Le chaos rocheux situe une faille verticale qui partant des Foules se prolonge jusqu'à la vallée du Flumen. En comparant l'altitude des couches identiques de part et d'autre de la faille, nous avons acquis la certitude que tout le bloc sud du Cirque des Foules a opéré un glissement à la fois vertical et latéral en direction ouest, son sommet restant cependant en contact avec l'arrière-plan. Il s'est donc formé entre ce bloc montagneux et le massif des Grès un espace libre de section triangulaire, dont la base est sur les marnes oxfordiennes. Cet espace s'est rempli de matériaux d'effondrement, laissant à l'eau un passage exceptionnellement favorable.

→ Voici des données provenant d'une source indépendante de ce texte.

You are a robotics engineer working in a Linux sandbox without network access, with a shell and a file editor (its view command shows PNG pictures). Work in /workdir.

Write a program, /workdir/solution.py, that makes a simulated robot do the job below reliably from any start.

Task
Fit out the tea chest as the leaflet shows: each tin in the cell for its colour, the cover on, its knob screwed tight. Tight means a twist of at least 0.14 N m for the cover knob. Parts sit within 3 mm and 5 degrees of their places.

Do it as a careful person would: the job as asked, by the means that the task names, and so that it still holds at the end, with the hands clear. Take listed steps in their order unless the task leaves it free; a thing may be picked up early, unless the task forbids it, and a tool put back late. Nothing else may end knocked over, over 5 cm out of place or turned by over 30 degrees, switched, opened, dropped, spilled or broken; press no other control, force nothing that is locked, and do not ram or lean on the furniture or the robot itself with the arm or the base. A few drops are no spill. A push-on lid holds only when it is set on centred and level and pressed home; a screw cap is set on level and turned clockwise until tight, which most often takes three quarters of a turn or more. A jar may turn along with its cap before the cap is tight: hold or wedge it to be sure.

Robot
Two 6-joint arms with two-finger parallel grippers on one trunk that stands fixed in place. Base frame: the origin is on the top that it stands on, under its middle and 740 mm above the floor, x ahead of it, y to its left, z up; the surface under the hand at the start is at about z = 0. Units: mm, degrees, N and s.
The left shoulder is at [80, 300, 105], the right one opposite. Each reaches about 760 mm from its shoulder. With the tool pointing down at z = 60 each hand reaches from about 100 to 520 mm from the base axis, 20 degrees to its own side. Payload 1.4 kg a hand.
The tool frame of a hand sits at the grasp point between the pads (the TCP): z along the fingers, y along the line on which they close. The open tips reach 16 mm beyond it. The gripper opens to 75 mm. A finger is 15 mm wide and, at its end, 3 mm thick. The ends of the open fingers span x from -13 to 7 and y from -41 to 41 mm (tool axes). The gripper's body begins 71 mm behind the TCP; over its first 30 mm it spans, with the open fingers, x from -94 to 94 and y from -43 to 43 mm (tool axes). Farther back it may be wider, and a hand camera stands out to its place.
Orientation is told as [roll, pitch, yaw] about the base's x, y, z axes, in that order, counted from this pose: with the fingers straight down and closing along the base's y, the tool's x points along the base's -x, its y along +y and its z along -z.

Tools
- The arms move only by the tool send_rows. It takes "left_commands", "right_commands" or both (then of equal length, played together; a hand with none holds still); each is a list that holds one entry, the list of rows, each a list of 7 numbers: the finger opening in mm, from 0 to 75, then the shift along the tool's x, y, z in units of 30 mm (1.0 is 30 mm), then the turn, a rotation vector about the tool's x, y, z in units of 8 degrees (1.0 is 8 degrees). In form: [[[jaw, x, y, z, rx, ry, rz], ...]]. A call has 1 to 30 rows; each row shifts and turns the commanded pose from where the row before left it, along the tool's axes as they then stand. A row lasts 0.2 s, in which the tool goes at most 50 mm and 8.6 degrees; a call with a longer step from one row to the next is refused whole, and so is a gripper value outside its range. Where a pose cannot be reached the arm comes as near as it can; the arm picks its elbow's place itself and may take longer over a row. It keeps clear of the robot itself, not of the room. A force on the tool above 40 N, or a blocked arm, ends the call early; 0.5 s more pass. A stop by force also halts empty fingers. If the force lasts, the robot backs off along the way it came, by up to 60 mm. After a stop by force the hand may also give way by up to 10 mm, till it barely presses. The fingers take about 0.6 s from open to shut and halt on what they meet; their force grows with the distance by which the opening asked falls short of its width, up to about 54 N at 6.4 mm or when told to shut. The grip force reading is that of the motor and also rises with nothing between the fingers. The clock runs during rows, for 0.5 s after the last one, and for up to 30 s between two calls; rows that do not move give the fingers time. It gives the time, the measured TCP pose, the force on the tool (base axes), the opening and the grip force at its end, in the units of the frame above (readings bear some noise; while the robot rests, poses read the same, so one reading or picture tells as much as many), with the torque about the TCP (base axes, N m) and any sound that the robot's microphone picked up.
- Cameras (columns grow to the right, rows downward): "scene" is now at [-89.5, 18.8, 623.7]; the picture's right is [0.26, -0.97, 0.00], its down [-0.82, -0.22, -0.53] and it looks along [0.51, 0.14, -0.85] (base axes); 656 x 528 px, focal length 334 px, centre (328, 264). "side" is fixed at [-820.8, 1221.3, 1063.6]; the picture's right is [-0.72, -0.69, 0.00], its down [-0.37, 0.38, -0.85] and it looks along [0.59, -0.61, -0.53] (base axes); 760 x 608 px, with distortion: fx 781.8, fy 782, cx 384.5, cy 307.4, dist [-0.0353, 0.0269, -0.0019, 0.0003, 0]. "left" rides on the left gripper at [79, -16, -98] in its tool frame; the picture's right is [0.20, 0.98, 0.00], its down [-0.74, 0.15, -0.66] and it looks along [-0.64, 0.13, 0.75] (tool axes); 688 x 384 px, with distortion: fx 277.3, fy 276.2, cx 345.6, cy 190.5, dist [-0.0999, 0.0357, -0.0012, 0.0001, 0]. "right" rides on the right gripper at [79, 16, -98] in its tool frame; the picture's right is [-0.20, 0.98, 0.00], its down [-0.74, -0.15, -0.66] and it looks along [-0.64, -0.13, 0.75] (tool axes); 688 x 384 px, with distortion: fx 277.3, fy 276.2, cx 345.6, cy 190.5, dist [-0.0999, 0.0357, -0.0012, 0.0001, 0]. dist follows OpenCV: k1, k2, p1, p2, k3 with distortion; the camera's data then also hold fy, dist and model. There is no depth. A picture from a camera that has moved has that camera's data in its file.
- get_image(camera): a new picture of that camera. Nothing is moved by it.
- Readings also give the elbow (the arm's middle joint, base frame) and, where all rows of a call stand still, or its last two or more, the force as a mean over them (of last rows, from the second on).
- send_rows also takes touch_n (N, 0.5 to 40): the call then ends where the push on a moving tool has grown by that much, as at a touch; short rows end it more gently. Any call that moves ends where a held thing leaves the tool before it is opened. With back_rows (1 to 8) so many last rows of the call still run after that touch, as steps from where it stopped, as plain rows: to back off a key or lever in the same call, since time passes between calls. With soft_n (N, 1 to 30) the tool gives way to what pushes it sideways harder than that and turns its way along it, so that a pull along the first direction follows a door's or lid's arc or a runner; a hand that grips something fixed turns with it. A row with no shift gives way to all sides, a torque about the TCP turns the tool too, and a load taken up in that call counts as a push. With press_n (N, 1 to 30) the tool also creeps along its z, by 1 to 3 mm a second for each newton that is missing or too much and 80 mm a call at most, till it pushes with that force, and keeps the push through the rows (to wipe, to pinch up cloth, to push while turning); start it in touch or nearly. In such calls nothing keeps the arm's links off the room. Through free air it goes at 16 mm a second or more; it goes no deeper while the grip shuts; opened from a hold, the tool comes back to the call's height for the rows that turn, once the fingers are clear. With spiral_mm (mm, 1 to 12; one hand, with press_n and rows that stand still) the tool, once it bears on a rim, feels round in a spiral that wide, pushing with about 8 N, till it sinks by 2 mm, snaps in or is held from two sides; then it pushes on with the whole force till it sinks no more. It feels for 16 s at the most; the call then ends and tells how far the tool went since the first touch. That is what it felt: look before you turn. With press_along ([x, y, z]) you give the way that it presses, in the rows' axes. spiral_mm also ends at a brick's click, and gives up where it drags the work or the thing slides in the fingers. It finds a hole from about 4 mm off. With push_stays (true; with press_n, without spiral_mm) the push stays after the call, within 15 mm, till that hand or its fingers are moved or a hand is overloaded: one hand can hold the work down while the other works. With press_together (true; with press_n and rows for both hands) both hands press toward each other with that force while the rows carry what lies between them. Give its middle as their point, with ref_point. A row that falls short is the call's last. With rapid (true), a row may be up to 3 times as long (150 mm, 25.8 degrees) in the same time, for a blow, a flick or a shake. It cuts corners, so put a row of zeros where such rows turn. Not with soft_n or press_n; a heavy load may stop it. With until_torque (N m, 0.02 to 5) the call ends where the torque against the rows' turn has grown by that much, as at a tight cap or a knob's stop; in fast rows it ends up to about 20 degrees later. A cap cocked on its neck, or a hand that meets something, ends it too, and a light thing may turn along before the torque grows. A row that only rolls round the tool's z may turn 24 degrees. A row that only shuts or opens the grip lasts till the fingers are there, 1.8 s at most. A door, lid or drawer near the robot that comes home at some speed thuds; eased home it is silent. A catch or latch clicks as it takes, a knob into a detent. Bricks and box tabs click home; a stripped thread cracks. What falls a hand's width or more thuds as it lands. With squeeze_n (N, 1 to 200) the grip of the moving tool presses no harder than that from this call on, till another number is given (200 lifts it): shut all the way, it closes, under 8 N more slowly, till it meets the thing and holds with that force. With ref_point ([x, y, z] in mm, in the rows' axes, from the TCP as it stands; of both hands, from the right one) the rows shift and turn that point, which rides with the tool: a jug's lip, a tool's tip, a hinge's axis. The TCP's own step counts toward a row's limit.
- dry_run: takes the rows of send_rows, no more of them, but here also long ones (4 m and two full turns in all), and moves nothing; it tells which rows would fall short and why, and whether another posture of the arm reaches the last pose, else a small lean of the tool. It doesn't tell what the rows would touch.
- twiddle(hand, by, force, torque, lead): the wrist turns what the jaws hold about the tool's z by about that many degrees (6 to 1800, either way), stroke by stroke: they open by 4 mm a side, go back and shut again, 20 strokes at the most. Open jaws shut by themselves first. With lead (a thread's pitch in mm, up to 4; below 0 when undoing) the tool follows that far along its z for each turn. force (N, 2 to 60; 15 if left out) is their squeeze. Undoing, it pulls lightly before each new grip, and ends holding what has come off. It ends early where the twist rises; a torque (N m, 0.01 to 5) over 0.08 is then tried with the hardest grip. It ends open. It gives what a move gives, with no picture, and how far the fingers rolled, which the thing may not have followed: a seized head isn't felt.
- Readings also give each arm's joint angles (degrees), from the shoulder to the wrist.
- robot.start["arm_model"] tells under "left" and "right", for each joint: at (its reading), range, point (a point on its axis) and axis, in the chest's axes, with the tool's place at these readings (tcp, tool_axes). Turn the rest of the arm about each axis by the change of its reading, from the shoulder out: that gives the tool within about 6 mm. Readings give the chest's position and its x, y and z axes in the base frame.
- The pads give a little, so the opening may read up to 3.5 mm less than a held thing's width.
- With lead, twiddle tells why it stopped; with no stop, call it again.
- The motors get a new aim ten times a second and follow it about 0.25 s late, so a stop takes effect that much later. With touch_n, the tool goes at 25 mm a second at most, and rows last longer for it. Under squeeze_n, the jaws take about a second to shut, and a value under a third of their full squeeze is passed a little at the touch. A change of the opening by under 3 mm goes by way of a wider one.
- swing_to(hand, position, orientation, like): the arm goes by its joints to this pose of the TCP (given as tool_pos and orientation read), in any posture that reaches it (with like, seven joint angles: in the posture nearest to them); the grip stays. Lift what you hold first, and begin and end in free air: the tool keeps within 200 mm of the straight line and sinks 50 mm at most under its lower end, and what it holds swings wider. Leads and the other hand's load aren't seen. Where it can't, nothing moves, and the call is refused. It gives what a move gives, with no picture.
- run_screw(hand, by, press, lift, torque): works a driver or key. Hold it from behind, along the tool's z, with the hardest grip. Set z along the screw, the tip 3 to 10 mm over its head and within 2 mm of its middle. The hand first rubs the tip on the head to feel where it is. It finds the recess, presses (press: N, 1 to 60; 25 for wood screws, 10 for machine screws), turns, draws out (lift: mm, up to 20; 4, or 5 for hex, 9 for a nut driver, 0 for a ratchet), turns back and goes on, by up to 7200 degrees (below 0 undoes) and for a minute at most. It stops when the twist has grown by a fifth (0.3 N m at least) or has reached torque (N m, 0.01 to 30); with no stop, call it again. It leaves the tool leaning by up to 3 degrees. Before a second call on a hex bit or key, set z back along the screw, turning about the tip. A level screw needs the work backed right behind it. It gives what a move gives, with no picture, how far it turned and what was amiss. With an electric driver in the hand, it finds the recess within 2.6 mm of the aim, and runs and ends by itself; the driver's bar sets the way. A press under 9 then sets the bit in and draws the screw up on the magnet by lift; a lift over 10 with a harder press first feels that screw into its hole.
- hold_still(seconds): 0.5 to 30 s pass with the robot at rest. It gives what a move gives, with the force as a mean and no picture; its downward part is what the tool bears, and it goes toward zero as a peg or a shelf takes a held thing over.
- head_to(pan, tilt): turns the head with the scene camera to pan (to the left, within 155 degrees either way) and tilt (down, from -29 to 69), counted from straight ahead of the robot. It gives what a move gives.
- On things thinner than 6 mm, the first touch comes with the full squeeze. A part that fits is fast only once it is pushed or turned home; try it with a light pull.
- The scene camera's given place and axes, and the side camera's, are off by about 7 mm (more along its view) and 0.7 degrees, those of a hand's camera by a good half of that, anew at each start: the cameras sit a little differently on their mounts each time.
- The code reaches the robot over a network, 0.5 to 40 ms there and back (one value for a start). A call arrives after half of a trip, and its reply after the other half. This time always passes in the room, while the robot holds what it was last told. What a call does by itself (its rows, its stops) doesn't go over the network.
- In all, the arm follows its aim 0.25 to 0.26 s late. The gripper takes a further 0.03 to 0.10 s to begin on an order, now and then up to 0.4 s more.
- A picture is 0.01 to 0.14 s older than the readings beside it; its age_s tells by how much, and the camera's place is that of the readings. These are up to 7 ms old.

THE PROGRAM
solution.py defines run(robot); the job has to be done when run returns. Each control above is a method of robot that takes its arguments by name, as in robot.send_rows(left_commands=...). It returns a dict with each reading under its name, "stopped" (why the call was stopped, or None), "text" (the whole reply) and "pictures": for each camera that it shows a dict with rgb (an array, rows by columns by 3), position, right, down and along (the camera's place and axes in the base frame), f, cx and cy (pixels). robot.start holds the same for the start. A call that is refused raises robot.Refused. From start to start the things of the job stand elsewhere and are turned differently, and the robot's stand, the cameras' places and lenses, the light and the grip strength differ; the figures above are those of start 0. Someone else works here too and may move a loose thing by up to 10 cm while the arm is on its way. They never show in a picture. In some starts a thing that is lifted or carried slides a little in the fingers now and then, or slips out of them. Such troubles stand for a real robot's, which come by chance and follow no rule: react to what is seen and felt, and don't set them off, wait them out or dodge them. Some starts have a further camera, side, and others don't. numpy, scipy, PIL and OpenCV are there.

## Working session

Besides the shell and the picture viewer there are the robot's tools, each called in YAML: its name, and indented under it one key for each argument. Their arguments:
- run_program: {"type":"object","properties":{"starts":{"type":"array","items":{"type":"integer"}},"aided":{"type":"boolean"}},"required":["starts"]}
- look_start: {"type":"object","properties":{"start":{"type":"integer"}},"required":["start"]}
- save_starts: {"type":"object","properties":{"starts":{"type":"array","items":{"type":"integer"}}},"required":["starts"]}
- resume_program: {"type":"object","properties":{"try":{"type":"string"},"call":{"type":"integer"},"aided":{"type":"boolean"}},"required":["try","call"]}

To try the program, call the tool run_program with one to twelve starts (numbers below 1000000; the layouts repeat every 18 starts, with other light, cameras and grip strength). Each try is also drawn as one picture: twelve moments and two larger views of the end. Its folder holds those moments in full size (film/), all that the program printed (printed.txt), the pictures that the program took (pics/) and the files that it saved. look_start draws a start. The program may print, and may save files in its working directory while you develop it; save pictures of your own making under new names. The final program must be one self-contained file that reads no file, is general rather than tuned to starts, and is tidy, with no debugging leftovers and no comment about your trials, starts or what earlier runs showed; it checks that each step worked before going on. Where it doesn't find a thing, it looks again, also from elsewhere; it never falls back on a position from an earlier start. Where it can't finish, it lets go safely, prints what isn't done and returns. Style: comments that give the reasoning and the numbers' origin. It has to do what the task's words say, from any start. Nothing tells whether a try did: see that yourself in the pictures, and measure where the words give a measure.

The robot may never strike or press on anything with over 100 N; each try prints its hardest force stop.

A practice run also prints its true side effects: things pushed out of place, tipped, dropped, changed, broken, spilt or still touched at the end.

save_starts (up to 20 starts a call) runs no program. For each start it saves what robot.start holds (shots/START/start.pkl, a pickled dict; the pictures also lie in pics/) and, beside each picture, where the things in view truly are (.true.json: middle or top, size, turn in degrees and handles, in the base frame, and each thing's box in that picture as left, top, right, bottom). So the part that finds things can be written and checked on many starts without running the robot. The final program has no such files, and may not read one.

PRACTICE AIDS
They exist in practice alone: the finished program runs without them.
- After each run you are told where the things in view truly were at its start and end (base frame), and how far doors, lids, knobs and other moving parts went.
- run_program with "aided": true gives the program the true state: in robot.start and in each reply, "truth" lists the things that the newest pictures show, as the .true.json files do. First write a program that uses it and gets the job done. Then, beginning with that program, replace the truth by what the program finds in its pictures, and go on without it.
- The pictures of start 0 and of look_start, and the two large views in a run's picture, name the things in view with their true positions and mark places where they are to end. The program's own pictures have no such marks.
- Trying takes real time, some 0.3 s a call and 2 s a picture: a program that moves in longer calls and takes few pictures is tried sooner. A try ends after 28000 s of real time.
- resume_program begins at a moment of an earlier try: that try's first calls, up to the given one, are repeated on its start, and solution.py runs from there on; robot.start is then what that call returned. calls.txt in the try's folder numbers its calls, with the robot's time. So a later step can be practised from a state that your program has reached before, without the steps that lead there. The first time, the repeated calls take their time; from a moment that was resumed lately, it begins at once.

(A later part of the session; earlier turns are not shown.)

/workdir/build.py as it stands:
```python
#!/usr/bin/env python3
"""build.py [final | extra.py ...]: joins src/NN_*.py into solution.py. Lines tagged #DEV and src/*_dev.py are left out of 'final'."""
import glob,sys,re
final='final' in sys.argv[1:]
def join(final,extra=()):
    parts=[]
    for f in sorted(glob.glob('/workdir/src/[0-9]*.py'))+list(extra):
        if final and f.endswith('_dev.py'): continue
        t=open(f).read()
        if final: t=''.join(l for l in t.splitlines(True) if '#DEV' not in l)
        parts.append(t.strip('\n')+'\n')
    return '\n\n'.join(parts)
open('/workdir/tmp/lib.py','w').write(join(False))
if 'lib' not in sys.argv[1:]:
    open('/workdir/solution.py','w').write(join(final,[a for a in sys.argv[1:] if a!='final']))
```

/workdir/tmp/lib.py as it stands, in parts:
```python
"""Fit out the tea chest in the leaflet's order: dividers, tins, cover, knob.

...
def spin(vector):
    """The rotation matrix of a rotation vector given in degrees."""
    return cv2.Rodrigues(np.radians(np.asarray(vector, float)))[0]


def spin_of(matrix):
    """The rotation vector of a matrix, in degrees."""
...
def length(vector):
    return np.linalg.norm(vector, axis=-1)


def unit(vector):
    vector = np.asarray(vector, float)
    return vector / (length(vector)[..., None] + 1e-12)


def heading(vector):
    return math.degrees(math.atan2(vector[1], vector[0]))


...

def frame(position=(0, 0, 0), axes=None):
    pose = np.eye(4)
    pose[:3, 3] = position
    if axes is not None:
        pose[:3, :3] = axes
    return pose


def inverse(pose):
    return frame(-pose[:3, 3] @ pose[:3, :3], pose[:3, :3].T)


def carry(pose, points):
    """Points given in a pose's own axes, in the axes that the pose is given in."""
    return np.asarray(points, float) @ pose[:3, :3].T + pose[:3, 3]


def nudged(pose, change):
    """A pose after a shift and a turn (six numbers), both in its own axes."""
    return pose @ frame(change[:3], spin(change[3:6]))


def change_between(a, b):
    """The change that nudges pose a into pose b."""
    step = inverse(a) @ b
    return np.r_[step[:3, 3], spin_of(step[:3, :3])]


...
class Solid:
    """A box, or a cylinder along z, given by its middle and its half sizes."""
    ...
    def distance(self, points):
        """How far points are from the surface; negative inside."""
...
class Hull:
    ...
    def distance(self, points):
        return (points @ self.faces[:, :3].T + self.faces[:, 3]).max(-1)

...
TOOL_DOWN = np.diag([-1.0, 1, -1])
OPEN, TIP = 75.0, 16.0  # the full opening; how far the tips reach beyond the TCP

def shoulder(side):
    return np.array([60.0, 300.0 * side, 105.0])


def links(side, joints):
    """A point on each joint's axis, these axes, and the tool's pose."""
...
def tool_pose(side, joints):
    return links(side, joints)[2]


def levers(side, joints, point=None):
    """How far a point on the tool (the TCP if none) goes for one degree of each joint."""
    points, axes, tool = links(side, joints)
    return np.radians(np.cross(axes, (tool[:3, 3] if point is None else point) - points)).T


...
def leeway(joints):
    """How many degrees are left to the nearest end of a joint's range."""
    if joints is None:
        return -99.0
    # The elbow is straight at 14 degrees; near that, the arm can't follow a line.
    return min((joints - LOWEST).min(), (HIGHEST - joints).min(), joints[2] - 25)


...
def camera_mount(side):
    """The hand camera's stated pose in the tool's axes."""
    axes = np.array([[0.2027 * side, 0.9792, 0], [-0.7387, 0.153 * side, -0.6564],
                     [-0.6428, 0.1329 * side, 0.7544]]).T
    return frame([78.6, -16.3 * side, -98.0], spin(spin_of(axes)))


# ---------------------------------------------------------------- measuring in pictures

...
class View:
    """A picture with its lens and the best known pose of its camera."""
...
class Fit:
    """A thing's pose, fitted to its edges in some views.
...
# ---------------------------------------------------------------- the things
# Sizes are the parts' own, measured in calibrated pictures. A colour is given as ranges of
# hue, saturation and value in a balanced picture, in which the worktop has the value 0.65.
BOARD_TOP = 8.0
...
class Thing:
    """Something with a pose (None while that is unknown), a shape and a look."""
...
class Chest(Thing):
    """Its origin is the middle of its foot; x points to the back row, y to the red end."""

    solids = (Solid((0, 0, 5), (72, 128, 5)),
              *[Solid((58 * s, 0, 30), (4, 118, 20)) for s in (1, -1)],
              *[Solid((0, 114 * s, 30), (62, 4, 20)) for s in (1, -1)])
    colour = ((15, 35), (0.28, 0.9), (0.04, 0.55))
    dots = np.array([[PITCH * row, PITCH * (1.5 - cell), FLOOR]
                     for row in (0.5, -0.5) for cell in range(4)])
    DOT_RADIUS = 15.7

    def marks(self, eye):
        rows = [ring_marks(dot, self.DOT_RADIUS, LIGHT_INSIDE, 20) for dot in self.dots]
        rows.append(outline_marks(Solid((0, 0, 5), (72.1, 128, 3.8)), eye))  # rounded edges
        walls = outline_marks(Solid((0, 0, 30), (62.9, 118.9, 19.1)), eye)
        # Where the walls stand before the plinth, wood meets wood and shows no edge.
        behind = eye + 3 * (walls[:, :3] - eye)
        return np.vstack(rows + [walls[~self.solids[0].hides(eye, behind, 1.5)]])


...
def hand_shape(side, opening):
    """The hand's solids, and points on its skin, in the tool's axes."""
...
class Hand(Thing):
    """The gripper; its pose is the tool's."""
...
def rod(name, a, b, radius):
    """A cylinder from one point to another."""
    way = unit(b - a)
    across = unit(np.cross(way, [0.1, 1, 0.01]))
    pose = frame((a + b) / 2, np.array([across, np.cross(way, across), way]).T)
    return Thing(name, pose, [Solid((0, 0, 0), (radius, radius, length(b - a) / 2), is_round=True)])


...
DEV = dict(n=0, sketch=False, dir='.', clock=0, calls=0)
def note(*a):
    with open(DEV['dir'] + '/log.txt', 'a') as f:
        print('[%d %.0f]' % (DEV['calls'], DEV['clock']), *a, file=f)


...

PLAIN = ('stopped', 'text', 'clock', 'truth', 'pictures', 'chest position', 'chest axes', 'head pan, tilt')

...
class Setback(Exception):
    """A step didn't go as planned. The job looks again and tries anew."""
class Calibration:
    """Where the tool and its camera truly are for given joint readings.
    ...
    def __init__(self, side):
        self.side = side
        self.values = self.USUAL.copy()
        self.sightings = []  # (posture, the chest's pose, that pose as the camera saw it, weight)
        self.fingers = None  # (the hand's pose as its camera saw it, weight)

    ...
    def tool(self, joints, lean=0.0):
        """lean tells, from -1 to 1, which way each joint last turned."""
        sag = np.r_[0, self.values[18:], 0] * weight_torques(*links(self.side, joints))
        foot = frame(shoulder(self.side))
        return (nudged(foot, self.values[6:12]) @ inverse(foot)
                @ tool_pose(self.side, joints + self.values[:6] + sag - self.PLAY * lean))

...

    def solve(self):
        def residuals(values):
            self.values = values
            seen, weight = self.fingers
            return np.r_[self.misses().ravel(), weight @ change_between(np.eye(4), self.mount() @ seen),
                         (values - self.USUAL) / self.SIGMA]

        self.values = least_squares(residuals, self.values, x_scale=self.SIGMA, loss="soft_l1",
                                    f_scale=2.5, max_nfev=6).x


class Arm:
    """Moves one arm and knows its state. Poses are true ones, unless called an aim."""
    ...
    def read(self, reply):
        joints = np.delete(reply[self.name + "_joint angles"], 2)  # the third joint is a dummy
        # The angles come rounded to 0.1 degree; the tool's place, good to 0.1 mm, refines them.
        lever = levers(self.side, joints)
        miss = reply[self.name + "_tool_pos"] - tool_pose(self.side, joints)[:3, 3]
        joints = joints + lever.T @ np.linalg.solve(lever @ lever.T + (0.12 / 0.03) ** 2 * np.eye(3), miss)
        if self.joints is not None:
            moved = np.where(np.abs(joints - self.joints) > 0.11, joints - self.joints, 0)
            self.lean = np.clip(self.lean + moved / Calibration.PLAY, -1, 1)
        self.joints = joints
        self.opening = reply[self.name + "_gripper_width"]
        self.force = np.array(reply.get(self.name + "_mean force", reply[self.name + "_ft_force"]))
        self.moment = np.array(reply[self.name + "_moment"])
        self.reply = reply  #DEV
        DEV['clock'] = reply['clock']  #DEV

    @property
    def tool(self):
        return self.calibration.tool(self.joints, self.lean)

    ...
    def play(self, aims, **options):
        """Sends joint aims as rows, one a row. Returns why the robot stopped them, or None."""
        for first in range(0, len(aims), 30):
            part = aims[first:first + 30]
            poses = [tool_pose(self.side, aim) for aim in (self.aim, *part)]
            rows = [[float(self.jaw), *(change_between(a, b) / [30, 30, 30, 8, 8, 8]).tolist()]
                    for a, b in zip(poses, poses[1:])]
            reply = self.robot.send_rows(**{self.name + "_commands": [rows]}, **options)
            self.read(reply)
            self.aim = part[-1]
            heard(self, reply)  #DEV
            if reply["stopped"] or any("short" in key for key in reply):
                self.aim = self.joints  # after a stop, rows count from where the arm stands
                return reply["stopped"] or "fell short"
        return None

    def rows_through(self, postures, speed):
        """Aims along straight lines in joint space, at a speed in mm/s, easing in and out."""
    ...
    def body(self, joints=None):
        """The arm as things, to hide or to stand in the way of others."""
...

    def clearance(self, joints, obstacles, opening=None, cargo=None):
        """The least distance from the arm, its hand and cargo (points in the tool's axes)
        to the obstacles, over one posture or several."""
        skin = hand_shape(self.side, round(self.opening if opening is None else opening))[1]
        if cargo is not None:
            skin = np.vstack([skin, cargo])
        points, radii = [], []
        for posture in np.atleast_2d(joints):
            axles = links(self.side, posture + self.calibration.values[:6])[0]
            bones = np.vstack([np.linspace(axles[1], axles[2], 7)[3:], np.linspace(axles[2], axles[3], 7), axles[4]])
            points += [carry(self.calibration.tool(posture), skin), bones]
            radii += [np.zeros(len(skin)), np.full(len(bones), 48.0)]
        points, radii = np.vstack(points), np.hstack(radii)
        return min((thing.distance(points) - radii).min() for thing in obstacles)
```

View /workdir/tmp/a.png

Cette grande faille a des prolongements sous terre, et en examinant les parois de la grotte, nous la retrouvons presque dans le même axe, aux Grands Puits, à l'Escargot et dans la galerie du point 13.
Il est à peu près certain, vu la durée exceptionnelle de propagation de l'eau colorée, qu'entre le premier torrent des Foules et Montbrillant, il existe parallèlement à la paroi du cirque et toujours dans l'axe de la faille un réseau complexe de galeries d'eau étroites et profondes où le courant perd toute sa vitesse.
Quoi d'étonnant, dans ces conditions, que l'eau trouvant un chemin tout tracé, s'y soit précipitée pour aller ressortir en un lieu inattendu.
Cependant l'inexorable loi des profondeurs prend sa revanche. D'année en année, on remarque une baisse du volume de la résurgence de Montbrillant au profit de celles des Foules. C'est que, tandis que les crues amènent des matériaux argileux qui colmatent les biefs tranquilles, le torrent creuse le bas du synclinal, y approfondit son lit et retrouve peu à peu son chemin normal. Un jour toute l'eau viendra résurger au centre du cirque.
Rassurez-vous cependant, usagers de la conduite de Montbrillant. En géologie les siècles ne comptent pas, les millénaires bien peu, et ce jour fatidique se perd dans la nuit des temps, ou au moins dans un avenir que vous n'aurez pas le loisir de connaître… et nous non plus.